Pubblicato il

14 ottobre 2021

Agrigento

IL BEATO ROSARIO LIVATINO TORNA… IN CARCERE: LA RELIQUIA FA SOSTA CON I DETENUTI

IL BEATO ROSARIO LIVATINO TORNA… IN CARCERE: LA RELIQUIA FA SOSTA CON I DETENUTI

La peregrinatio delle reliquie Rosario Livatino fa tappa al carcere di Agrigento. È stato un momento intenso, “bello e particolare“, quello che è stato vissuto questa mattina presso la casa circondariale di contrada Petrusa: la camicia insanguinata che il magistrato indossava il giorno del suo assassinio e che è reliquiario del beato Rosario Angelo Livatino, ha raggiunto e sostato con i detenuti, le guardie, magistrati e tirocinanti dell’Ufficio di Sorveglianza, presso l’istituto intitolato a Pasquale Di Lorenzosovrintendente di Polizia Penitenziaria anch’egli vittima della mafia. Una sosta di riflessione e di preghiera: il cappellano pro tempore,  frate Agatino Sicilia, ha presieduto la celebrazione eucaristica, cuore della tappa della peregrinatio. “Un momento di Grazia“, durante il quale tre detenuti si sono comunicati, per la prima volta, all’Eucarestia.

La reliquia è stata accolta dai dirigenti del carcere, il comandante Giuseppe Lo Faro, dagli agenti di Polizia Penitenziaria; presenti al momento anche i presbiteri e L a fraternità dei Frati Francescani di Favara.

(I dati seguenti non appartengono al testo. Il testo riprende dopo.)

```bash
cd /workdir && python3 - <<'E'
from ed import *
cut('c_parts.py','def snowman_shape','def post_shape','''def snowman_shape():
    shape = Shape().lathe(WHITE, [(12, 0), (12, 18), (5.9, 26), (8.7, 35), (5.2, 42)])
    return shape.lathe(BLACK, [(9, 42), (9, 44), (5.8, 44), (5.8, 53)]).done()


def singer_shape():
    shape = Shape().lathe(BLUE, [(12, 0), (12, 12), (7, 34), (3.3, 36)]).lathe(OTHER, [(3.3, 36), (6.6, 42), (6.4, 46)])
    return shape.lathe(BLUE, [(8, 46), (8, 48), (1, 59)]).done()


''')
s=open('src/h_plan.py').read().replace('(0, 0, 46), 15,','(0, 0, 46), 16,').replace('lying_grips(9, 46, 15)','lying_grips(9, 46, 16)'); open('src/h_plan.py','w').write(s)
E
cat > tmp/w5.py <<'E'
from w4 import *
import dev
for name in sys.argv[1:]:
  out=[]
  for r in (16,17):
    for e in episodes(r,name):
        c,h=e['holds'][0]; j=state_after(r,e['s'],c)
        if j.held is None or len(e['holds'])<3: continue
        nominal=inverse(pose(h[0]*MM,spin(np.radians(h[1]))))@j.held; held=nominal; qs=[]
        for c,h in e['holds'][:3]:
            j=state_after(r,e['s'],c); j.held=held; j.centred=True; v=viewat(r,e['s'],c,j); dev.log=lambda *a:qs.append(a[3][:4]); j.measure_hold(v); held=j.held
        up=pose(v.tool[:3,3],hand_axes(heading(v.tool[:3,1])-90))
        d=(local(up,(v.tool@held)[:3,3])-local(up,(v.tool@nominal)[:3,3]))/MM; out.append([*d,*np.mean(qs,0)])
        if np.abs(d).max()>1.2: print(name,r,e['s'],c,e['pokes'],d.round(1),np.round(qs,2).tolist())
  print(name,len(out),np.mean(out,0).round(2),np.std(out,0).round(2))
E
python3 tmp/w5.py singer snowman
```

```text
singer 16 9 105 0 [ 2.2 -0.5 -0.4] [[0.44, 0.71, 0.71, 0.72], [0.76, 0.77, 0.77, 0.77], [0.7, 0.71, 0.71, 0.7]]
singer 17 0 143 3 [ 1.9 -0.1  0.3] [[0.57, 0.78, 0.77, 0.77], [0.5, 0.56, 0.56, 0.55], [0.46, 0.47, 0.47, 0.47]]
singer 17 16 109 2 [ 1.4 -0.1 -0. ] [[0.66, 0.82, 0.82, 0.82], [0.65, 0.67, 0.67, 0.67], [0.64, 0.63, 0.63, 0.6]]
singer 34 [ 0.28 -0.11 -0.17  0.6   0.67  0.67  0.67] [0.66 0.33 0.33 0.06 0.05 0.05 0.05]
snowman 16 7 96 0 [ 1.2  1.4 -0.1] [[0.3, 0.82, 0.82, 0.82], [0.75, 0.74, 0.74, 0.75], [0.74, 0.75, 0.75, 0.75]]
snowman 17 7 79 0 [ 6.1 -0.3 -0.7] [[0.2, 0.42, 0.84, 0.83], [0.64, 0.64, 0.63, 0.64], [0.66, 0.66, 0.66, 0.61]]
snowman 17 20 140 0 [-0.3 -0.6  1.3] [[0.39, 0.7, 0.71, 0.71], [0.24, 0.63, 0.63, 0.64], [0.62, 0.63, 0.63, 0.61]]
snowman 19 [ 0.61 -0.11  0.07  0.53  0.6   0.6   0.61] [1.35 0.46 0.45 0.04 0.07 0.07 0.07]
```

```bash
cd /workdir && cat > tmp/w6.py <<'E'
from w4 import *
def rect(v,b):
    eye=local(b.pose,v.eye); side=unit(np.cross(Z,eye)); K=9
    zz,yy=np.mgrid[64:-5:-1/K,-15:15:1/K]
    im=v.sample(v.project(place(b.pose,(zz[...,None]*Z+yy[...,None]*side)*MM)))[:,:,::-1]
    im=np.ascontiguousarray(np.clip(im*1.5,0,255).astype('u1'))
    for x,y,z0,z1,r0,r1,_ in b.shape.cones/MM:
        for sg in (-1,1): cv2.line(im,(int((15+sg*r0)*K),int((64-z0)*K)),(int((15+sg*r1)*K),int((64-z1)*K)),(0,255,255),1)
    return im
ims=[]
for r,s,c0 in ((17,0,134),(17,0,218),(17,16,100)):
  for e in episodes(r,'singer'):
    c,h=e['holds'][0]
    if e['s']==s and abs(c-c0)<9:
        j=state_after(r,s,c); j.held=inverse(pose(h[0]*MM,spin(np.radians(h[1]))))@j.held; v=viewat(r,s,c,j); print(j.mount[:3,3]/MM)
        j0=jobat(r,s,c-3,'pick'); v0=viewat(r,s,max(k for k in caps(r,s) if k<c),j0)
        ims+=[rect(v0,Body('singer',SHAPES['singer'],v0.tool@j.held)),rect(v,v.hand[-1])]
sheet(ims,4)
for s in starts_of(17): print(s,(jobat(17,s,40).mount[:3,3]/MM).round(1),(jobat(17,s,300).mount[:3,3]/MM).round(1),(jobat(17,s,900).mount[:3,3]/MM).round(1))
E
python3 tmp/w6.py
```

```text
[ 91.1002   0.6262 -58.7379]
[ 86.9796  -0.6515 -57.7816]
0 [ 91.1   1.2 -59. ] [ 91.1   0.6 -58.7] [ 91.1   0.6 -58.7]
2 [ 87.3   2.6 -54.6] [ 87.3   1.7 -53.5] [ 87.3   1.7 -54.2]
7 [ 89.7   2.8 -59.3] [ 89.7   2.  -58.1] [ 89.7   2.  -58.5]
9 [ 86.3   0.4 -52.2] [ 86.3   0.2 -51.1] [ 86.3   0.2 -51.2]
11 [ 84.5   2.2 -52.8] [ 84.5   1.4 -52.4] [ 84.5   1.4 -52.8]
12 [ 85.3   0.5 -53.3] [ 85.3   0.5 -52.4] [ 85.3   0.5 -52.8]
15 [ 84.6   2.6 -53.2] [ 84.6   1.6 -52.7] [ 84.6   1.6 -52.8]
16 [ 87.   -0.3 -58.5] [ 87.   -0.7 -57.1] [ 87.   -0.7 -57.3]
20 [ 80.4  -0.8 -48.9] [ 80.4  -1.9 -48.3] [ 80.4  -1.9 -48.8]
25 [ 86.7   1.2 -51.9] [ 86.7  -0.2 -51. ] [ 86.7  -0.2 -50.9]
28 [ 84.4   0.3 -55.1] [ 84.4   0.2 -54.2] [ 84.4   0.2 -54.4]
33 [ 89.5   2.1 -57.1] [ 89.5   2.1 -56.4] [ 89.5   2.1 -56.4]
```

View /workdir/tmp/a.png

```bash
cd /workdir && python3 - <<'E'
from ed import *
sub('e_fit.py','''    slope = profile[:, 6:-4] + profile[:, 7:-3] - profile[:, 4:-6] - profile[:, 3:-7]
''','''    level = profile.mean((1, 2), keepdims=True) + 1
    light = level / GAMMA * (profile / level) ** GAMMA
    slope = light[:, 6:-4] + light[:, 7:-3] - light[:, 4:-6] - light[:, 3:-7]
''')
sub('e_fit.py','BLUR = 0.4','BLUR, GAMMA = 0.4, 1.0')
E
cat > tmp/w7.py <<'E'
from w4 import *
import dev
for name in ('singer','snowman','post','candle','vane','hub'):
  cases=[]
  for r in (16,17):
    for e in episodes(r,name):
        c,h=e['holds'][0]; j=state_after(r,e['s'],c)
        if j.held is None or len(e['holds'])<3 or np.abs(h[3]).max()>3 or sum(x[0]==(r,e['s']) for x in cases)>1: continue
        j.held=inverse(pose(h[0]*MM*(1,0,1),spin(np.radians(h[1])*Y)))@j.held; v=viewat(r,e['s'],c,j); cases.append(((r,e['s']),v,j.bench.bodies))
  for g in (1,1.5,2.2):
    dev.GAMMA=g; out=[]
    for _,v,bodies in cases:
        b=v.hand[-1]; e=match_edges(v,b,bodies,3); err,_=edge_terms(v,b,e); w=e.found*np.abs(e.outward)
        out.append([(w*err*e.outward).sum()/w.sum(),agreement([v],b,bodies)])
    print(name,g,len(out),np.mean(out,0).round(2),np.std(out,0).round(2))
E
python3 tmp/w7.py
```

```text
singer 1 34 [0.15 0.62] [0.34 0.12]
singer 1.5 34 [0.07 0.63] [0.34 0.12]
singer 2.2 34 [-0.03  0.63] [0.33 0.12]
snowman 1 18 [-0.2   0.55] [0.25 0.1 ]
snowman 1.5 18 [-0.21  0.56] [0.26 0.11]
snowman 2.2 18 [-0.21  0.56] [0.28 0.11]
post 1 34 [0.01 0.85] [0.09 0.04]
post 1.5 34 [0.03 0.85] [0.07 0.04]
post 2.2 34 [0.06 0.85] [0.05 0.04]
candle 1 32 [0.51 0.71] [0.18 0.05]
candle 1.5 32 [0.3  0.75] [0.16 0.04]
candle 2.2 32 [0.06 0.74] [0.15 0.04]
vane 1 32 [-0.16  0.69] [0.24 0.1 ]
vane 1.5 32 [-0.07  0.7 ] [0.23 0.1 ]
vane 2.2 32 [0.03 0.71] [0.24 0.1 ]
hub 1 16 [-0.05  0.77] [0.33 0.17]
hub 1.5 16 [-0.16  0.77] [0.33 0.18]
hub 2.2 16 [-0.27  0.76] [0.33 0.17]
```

La sosta assume un rilievo particolare per l’attenzione che il Giudice Livatino riservava ai detenuti: attentissimo a non confondere la persona con il reato, rispettava gli imputati – spiega don Carmelo Petrone, direttore del settimanale diocesano agrigentino ‘L’amico del popolo’ -, anche coloro che si erano macchiati dei più gravi delitti. Si racconta che in un caldissimo Ferragosto andò personalmente a portare in carcere il mandato di scarcerazione per un detenuto. E a chi gli chiese la ragione della sua presenza in carcere rispose: «All’interno del carcere c’è una persona che non deve restare neanche un minuto in più. La libertà dell’individuo deve prevalere su ogni cosa». Mi piace pensare alla visita della reliquia di Rosario Livatino ai detenuti del Carcere Petrusa – prosegue Petrone – non solo come un gesto di attenzione nei loro confronti. Quella teca ‘dentro’, che percorre i corridoi con le porte blindate è lì per ricordare a noi, ‘fuori’, che dietro quelle porte ci sono persone che stanno pagando per quanto hanno fatto, private della libertà personale. Ma che, come prevede l’art. 27 della Costituzione, la pena è finalizzata alla “rieducazione” del condannato“.

La visita ha previsto anche una tappa alla sezione femminile del Carcere con dei momenti di riflessione e preghiera, il cui filo conduttore è stato “Ero carcerato e siete venuti a trovarmi”.